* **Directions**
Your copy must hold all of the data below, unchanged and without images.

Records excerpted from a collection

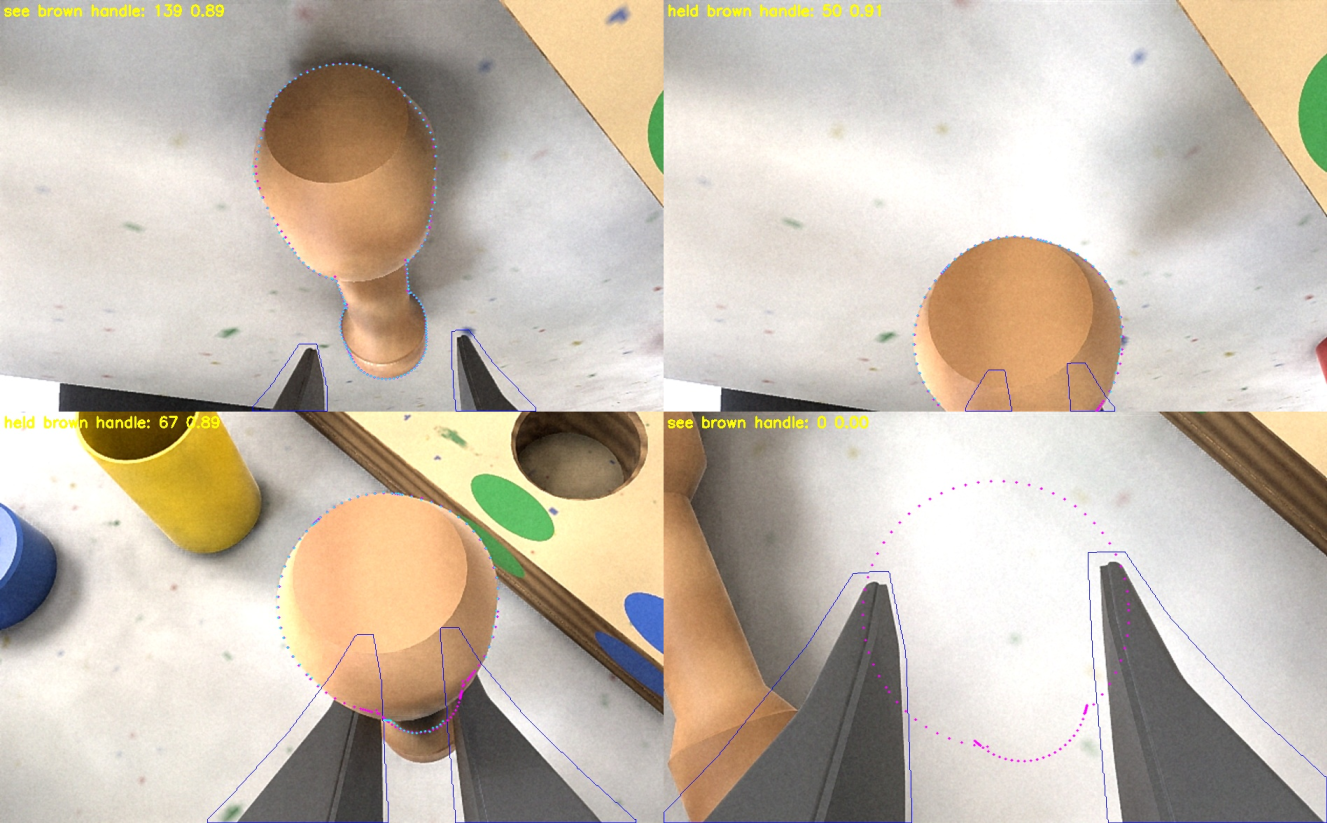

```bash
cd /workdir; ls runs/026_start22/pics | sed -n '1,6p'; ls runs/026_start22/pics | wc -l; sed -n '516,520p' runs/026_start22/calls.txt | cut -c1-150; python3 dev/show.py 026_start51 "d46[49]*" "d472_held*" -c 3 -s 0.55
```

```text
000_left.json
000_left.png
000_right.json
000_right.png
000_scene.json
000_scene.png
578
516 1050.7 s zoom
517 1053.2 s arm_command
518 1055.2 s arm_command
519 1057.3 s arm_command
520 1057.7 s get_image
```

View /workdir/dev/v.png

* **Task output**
```bash
cd /workdir; ls runs/026_start22/pics | sed -n '1,6p'; ls runs/026_start22/pics | wc -l; sed -n '516,520p' runs/026_start22/calls.txt | cut -c1-150; python3 dev/show.py 026_start51 "d46[49]*" "d472_held*" -c 3 -s 0.55
```

```text
000_left.json
000_left.png
000_right.json
000_right.png
000_scene.json
000_scene.png
578
516 1050.7 s zoom
517 1053.2 s arm_command
518 1055.2 s arm_command
519 1057.3 s arm_command
520 1057.7 s get_image
```

View /workdir/dev/v.png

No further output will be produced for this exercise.